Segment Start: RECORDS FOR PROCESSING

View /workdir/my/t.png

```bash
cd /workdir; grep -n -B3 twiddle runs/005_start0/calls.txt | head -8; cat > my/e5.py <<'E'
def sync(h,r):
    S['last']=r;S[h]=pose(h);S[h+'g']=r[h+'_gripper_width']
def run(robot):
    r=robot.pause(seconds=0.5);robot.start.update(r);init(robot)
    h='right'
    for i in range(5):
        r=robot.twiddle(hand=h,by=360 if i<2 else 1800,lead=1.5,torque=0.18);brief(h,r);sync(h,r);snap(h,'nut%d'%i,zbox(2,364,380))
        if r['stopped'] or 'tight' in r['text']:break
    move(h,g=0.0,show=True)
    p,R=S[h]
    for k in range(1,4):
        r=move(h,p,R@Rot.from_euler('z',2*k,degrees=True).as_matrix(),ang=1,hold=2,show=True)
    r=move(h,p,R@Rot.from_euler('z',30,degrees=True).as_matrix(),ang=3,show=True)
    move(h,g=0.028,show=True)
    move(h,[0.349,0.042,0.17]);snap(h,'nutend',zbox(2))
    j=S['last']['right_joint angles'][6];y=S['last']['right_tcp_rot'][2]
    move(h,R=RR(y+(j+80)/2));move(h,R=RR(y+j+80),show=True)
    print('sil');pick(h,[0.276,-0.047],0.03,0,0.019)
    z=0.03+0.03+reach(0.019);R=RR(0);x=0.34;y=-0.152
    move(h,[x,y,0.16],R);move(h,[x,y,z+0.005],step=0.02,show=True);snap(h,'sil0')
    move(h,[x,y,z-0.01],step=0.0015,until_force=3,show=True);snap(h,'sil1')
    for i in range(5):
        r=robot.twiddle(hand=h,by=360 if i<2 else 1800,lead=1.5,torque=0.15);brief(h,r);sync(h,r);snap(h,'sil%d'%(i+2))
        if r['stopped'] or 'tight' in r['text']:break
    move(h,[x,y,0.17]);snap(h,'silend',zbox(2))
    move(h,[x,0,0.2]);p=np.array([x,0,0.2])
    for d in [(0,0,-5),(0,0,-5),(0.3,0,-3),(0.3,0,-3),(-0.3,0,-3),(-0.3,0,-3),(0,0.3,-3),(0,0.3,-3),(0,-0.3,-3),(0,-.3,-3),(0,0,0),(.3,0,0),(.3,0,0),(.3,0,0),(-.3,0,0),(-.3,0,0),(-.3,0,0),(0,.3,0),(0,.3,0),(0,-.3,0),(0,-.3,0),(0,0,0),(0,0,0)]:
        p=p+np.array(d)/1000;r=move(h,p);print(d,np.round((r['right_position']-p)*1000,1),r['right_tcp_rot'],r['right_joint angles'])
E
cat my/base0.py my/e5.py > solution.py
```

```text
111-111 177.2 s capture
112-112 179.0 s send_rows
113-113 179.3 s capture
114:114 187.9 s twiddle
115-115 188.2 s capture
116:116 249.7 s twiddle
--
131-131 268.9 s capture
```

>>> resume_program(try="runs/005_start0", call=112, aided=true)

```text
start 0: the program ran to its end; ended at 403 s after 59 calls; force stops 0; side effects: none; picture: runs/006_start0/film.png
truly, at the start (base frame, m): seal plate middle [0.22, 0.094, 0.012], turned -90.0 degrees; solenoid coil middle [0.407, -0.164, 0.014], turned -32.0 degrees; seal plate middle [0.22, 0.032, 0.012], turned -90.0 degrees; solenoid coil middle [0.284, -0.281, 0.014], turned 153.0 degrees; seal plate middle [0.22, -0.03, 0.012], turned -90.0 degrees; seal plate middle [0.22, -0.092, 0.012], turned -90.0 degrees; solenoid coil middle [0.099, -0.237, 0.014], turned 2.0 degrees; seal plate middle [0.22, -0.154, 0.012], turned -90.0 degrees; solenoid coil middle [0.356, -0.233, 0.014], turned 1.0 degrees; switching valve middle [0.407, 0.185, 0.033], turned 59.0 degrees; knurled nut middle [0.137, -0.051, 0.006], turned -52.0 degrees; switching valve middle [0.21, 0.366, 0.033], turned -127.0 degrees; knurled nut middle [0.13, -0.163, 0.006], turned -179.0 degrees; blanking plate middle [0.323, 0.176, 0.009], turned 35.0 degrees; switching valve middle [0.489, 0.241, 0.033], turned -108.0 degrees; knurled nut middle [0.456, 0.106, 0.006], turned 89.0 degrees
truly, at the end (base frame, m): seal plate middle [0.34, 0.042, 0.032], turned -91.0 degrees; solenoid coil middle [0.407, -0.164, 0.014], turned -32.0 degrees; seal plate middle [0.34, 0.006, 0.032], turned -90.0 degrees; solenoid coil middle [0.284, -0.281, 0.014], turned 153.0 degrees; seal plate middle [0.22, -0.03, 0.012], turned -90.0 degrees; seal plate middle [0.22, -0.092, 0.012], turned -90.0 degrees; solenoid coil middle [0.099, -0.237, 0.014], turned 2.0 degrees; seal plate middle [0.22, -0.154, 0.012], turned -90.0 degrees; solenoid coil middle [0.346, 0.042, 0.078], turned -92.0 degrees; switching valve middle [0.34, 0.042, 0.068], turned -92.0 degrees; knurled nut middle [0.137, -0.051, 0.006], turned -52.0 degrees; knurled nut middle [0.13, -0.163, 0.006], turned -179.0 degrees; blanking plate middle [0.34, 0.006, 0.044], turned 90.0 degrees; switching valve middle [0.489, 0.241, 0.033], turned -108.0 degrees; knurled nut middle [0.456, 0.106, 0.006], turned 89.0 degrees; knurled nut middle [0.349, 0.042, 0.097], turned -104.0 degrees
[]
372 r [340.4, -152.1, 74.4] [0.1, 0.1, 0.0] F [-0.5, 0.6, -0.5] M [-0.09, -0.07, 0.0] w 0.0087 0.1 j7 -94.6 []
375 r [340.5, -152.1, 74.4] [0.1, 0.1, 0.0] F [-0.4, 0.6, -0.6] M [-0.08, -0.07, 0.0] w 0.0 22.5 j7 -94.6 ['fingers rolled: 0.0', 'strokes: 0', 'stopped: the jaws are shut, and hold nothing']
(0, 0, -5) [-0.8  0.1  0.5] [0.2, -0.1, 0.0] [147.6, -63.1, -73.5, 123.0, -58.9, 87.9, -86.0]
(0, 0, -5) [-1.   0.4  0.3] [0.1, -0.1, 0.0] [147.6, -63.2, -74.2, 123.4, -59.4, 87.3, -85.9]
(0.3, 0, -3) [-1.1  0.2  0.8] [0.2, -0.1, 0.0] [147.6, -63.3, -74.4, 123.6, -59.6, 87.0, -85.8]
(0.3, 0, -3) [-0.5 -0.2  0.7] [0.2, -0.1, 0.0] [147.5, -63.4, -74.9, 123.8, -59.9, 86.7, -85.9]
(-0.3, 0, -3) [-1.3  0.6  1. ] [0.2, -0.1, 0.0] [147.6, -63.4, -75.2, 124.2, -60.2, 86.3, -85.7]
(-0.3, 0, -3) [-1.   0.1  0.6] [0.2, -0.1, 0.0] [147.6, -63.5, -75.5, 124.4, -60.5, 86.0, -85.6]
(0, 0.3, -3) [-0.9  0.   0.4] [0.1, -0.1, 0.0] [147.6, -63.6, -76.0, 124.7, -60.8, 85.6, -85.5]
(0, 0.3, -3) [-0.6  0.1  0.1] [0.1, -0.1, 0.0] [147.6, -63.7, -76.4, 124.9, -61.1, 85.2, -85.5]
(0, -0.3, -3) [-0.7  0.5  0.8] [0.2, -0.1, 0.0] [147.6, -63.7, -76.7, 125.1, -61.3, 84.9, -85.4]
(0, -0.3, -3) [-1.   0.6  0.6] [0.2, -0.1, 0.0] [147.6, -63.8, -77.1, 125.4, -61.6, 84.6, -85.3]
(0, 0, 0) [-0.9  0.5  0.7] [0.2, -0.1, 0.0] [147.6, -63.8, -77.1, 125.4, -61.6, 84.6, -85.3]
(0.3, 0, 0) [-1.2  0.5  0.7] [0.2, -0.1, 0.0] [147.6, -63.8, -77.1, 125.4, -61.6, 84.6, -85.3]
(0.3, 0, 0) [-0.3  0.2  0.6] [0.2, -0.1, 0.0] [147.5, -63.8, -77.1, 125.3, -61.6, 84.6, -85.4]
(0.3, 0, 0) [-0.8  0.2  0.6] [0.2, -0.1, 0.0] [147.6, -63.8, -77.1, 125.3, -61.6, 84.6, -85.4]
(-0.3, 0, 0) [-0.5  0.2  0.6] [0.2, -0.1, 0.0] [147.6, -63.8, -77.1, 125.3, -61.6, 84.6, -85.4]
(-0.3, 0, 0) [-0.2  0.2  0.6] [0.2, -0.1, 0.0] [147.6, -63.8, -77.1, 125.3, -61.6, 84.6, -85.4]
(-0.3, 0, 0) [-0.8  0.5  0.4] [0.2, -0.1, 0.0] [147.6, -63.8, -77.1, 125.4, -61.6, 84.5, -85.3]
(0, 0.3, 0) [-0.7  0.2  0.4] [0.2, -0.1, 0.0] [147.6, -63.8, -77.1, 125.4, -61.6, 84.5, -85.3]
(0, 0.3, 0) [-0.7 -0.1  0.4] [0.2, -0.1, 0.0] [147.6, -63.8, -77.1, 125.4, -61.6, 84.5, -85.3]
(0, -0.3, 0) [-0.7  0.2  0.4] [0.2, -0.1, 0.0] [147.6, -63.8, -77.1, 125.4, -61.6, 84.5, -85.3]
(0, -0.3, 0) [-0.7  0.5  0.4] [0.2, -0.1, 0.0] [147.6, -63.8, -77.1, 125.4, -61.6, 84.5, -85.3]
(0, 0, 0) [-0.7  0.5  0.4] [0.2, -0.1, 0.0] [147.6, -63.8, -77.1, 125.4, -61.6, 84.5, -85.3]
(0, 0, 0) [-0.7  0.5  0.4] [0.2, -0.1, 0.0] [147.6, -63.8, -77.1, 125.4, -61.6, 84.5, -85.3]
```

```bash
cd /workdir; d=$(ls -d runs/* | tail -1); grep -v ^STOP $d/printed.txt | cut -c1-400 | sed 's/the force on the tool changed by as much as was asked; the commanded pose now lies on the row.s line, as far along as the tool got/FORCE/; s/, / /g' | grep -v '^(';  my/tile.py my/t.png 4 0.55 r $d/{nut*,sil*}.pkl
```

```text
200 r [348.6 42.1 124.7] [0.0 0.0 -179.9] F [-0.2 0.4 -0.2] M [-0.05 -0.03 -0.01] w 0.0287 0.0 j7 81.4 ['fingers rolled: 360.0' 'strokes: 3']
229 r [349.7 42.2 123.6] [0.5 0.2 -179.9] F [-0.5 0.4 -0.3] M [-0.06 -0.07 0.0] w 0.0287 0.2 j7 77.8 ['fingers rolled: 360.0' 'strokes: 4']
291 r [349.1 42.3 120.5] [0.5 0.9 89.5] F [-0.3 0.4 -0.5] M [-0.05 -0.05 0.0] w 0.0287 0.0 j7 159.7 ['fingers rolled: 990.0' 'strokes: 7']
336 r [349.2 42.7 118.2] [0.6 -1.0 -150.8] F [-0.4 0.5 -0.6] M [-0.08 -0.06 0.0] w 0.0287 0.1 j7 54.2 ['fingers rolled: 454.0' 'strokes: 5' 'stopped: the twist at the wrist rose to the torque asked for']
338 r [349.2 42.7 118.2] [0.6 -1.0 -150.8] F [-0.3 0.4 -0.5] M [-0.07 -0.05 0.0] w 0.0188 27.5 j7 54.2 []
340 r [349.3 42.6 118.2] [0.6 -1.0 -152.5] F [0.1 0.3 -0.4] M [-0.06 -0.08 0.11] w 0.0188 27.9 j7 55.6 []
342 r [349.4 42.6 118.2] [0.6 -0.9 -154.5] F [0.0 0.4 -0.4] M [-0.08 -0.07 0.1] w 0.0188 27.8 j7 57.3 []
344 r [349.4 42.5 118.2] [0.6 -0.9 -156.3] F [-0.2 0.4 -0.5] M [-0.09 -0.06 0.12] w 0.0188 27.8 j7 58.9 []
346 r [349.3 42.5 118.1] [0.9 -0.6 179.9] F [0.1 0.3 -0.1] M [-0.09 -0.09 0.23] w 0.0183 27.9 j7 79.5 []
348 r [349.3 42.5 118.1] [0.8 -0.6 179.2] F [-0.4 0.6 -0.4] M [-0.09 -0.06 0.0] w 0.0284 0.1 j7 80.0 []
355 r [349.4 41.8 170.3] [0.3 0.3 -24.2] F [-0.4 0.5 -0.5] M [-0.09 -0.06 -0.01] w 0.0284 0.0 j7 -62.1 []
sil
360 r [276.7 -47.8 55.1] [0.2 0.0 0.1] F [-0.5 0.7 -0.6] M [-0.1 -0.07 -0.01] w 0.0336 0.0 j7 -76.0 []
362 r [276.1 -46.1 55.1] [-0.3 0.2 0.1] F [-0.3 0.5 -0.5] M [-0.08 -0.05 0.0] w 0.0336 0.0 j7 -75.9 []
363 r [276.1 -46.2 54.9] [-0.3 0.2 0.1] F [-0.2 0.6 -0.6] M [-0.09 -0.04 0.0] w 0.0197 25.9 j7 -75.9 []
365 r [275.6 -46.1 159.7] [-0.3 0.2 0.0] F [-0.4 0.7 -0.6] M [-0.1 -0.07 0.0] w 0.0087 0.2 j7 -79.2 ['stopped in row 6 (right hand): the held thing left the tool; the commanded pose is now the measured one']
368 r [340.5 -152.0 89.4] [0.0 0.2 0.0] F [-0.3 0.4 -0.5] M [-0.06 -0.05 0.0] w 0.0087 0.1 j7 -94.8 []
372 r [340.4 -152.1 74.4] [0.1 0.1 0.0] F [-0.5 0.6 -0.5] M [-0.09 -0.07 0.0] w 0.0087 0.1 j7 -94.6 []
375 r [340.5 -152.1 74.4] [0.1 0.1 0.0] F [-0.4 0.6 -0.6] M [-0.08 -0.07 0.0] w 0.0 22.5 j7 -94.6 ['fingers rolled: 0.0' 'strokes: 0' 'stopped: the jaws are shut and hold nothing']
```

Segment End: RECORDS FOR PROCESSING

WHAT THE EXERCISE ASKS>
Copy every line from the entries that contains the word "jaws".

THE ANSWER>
375 r [340.5, -152.1, 74.4] [0.1, 0.1, 0.0] F [-0.4, 0.6, -0.6] M [-0.08, -0.07, 0.0] w 0.0 22.5 j7 -94.6 ['fingers rolled: 0.0', 'strokes: 0', 'stopped: the jaws are shut, and hold nothing']
375 r [340.5 -152.1 74.4] [0.1 0.1 0.0] F [-0.4 0.6 -0.6] M [-0.08 -0.07 0.0] w 0.0 22.5 j7 -94.6 ['fingers rolled: 0.0' 'strokes: 0' 'stopped: the jaws are shut and hold nothing']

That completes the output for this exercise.